Shem was one hundred years old when he begot Arpachshad, two years after the Flood. And Shem lived five hundred years after begetting Arphachshad and he begot sons and daughters. Arpachshad had lived thirty-five years when he got Shelah…

A confession: These are parts of Torah that I usually skip. Who cares about who begets whom?

But I noticed that in both of these portions, the distance between generation is ten. Ten generations of fully, very fully, lived lives. Can you imagine combing through artifacts of blood relatives going back that far?

Our children’s children and those beyond may not get that chance. Hence the value of The List.

Could there be other reasons that ten generations are listed, name by name?

How far back can you go in naming your descendants?

2 comments:

Larry Kaufman said...

Counting generations goes in both directions. I can only count back to my grandparents, but counting forward, I had 24 first cousins, of whom 16 are still alive. I haven't seen or talked to most of them for 30 years or more, Can't begin to guess how many first cousins once removed there are, although there are only four I would recognize if I bumped into them on the street. (One reason for this is that I moved away from home after college; my brother has a lot more contact with the family than I do.)

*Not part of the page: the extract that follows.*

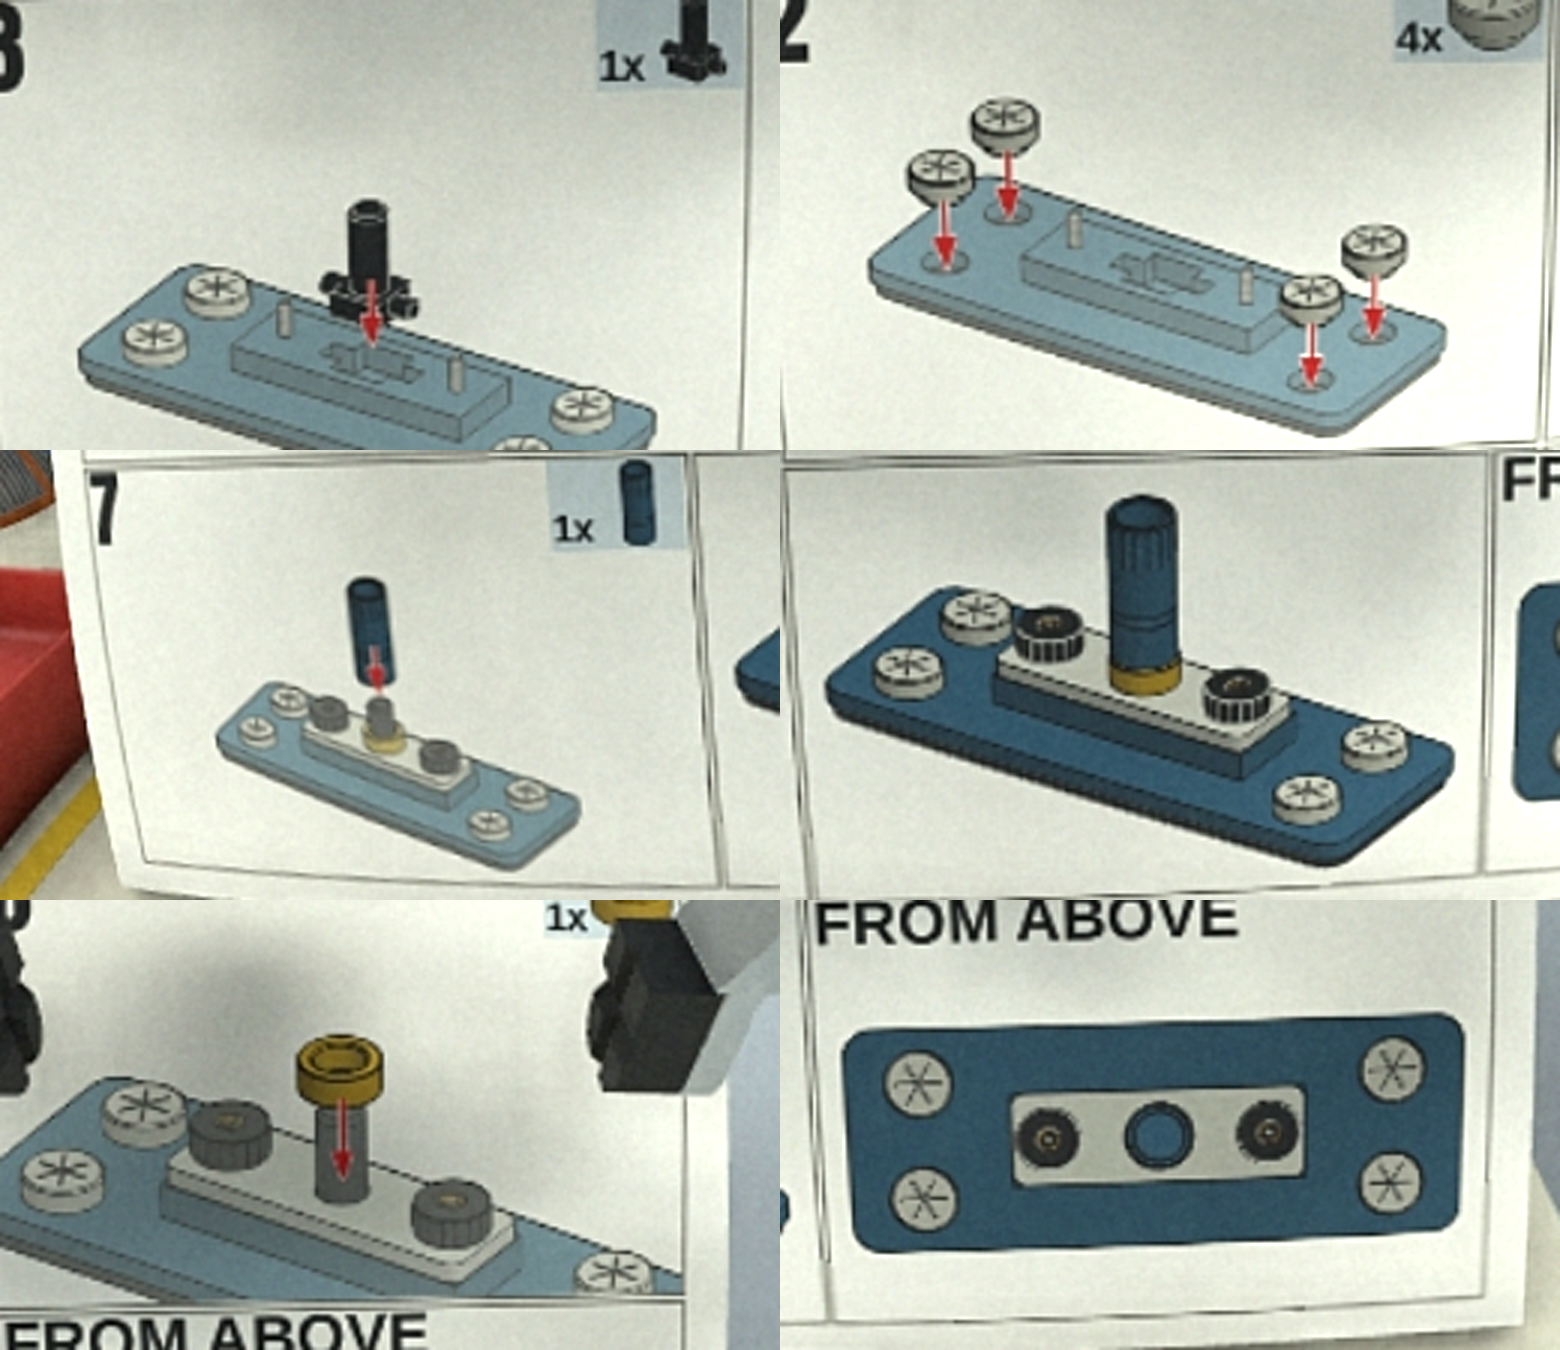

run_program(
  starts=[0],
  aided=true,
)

Interestingly, one of those four I met through Google. He is named for his grandfather, my uncle, whom I had mentioned in a blog post. Young Sid apparently Googled himself, found his late grandfather, and thus found his way to me.

Although I've gone on line to some of the geneology websites, I'm not confident that I could find much trace of the families in Bershtivke, a suburb of Kiev, or in Kobrin, which was apparently larger than a shtetl, in Belarus. But maybe this emphasis on generations will motivate me to make my List of the more or less contemporary family!

Ellen Blum Barish said...

Larry: Perhaps what we have lost in the way of a paper trail to find our lost relatives we have gained in the potency of electronic connection - a fast and efficient way to rediscover former generation.

Would the guidance of a good geneologist be a worthwhie part of our adult education offerings? If nothing else, it might be a lot of fun.